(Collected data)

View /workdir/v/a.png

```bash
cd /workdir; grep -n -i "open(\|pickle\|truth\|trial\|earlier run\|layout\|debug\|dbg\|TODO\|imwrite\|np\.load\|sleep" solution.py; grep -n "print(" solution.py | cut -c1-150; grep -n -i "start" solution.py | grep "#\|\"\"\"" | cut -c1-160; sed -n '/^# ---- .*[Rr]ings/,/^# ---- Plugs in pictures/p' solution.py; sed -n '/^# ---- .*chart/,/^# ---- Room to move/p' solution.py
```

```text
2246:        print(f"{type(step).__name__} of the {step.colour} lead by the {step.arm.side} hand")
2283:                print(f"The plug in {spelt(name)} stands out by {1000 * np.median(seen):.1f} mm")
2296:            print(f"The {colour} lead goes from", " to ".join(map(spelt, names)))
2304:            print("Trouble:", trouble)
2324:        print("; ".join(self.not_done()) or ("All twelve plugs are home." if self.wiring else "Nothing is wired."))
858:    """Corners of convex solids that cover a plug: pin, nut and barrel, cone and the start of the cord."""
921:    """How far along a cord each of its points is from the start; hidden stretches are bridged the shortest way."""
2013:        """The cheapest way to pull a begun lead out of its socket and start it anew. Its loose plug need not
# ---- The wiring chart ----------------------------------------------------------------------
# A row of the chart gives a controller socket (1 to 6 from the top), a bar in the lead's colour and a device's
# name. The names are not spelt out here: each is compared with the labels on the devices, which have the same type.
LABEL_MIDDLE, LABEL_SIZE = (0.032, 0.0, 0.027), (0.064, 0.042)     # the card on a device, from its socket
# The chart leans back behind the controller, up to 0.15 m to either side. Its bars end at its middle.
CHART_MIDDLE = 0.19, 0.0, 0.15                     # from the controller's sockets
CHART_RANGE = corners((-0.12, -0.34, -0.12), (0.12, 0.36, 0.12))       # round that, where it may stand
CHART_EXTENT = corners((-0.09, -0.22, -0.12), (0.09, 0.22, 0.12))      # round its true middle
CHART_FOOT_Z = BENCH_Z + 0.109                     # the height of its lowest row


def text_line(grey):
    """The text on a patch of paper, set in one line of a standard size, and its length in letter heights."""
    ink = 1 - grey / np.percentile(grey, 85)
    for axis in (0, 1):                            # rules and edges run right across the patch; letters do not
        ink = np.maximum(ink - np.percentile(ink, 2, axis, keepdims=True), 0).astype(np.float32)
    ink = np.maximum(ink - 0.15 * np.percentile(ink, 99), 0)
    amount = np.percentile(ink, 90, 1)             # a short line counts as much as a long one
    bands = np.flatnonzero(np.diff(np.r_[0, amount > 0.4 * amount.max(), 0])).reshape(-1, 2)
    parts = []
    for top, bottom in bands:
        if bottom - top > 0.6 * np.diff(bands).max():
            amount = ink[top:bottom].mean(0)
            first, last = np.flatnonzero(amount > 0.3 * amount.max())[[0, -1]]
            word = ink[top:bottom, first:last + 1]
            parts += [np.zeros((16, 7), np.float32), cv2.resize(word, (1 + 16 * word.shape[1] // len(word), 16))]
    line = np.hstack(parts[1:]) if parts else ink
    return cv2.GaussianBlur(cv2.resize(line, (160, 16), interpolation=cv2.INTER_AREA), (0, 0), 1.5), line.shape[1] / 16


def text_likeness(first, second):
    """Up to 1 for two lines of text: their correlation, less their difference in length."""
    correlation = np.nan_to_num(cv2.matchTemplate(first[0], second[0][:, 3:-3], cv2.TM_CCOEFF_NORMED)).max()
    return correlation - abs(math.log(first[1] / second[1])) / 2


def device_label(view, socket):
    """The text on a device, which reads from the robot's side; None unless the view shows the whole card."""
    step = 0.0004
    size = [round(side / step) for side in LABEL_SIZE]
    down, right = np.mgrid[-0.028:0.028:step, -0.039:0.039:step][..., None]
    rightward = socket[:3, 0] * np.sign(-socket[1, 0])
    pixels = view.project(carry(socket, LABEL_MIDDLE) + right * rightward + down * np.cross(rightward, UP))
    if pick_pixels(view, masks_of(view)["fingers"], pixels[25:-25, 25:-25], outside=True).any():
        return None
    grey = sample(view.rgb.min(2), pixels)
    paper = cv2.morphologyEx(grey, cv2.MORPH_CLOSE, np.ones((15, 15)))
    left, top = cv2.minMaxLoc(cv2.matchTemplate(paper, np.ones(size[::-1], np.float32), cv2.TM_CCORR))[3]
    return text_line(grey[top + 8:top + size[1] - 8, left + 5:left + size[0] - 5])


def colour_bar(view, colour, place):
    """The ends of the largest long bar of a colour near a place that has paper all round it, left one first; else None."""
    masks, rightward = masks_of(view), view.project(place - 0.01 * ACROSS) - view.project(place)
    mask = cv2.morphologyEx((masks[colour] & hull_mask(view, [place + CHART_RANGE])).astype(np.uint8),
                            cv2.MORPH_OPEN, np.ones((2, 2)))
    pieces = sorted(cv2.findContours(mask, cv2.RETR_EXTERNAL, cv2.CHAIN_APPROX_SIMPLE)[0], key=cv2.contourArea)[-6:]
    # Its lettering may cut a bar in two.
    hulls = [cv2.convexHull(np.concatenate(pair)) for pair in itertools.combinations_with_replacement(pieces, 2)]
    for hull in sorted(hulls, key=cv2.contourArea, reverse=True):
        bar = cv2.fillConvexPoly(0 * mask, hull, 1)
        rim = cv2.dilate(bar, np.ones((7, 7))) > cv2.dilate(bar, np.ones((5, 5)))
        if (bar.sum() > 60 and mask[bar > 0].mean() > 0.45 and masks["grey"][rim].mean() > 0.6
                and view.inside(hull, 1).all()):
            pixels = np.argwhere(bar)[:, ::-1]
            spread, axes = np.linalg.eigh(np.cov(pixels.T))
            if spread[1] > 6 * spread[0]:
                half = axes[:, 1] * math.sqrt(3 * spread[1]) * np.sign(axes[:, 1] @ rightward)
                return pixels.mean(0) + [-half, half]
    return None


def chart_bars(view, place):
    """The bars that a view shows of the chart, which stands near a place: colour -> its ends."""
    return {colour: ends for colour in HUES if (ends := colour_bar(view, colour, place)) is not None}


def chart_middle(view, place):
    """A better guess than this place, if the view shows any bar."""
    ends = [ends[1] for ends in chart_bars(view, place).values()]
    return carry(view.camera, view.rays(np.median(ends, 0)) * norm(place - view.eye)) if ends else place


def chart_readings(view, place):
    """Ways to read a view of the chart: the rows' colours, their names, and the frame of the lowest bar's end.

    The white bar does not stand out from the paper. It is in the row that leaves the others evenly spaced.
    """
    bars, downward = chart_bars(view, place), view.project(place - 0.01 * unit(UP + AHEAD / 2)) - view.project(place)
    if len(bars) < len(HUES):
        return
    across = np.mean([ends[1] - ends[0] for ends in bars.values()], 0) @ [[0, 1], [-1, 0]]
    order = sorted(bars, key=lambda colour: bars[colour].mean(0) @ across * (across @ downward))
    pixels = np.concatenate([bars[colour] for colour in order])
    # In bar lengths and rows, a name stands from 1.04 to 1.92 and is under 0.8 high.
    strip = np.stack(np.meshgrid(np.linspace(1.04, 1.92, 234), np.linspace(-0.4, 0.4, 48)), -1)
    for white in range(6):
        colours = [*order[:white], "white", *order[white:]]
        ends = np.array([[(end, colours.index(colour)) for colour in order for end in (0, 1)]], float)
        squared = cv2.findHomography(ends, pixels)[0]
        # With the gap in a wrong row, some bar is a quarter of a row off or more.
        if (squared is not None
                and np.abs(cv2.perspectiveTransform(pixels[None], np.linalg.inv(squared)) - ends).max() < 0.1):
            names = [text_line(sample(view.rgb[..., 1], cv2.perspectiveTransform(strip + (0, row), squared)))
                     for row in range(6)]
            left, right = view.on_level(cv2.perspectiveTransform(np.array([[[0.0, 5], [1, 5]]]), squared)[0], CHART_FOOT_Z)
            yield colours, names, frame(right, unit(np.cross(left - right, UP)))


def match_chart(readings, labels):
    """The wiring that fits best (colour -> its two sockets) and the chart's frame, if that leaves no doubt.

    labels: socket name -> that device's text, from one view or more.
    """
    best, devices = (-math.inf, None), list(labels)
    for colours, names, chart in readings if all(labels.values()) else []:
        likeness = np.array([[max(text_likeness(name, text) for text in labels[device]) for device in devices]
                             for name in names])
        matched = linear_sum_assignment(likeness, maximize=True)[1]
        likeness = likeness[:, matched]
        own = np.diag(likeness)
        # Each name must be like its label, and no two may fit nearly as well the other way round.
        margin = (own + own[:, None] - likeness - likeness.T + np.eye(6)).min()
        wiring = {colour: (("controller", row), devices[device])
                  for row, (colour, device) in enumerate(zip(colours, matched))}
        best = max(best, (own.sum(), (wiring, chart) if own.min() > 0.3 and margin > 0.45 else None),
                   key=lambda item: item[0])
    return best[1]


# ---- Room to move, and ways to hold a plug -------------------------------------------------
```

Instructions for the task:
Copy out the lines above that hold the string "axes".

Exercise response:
            spread, axes = np.linalg.eigh(np.cov(pixels.T))
                half = axes[:, 1] * math.sqrt(3 * spread[1]) * np.sign(axes[:, 1] @ rightward)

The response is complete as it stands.